Appreciating these natural adaptation processes can help decide how best to achieve the benefits of exercise. With endurance exercise, the energy crisis created is an essential initiator of improvement. Hence, there is the suggestion that over fuelling the muscle, can potentially blunt some of the cell signalling that facilitates metabolic adaptation. In addition, free radicals are not necessarily bad guys, and levels produced do not necessarily represent oxidative stress which can be damaging.
There is some evidence to suggest that overdosing on antioxidants may also have a blunting effect, particularly in the pharmacological doses found in many supplements. This may be more apparent when the overall volume of exercise is low such as in the amateur athlete or average exerciser.
Nevertheless, there is some suggestion that more natural provision of antioxidants through diet, and certain polyphenols like curcumin for example may be of benefit. Plus, if the training volume is very high, a consideration of antioxidant supplementation may be more appropriate.
For the resistance exercisers, the muscle soreness experienced is likely a signal that your muscle is repairing, and while you should rest and refrain from straining the muscle again in the short term, this is not to say you should stop exercising altogether. However, don’t ignore the soreness; repeated damage and stress on the muscle without time to repair will ultimately lead to declines in muscle function and ultimately gains in performance.
Hawley JA, Burke LM, Phillips SM, Spriet LL. Nutritional modulation of training-induced skeletal muscle adaptations. J Appl Physiol (1985). 2011 Mar;110(3):834-45. doi: 10.1152/japplphysiol.00949.2010. Epub 2010 Oct 28. PMID: 21030665.
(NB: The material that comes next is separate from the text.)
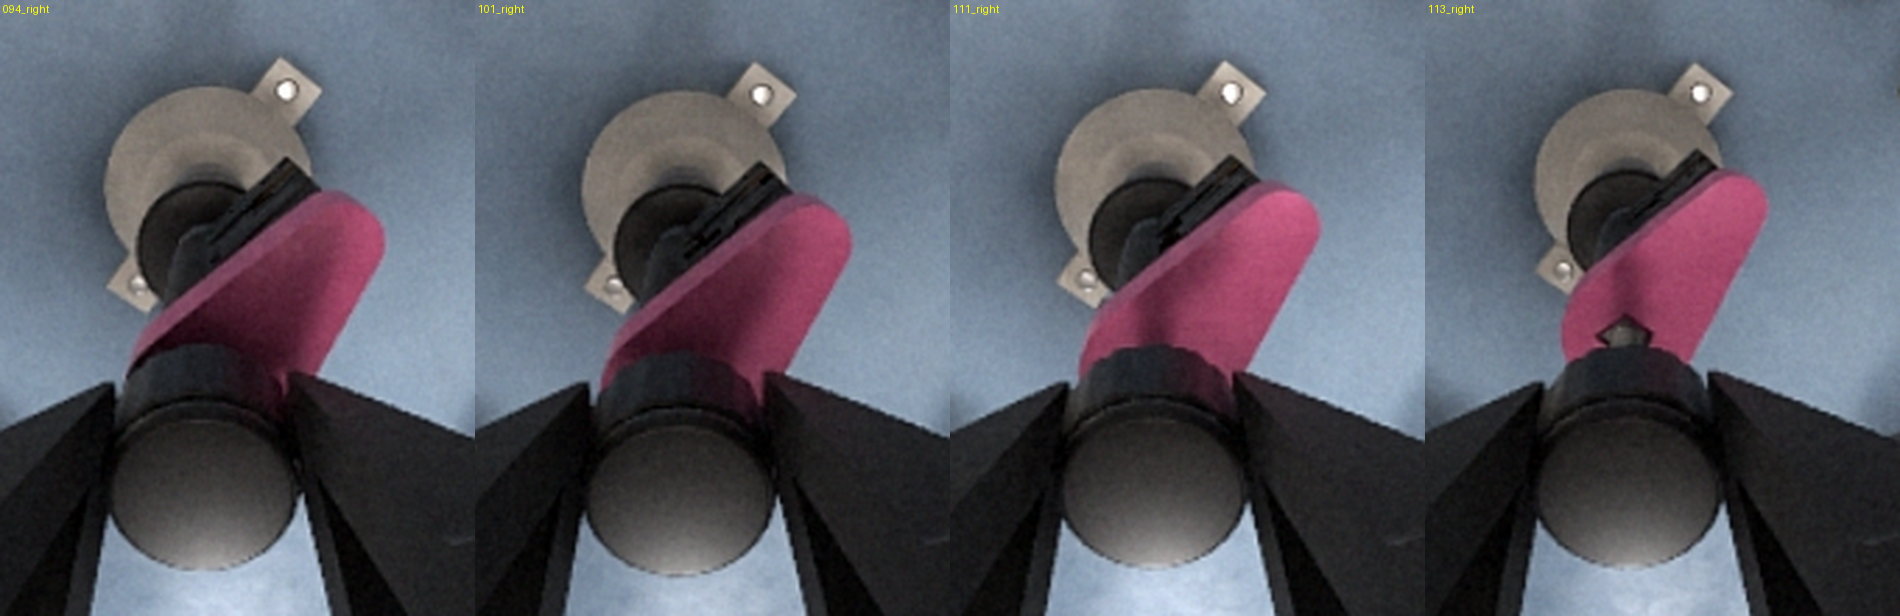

Slattery K, Bentley D, Coutts AJ. The role of oxidative, inflammatory and neuroendocrinological systems during exercise stress in athletes: implications of antioxidant supplementation on physiological adaptation during intensified physical training. Sports Med. 2015 Apr;45(4):453-71. doi: 10.1007/s40279-014-0282-7. PMID: 25398224.
Merry TL, Ristow M. Do antioxidant supplements interfere with skeletal muscle adaptation to exercise training? J Physiol. 2016 Sep 15;594(18):5135-47. doi: 10.1113/JP270654. Epub 2016 Jan 18. PMID: 26638792; PMCID: PMC5023714.
Gomez-Cabrera MC, Viña J, Ji LL. Role of Redox Signaling and Inflammation in Skeletal Muscle Adaptations to Training. Antioxidants (Basel). 2016 Dec 13;5(4):48. doi: 10.3390/antiox5040048. PMID: 27983587; PMCID: PMC5187546.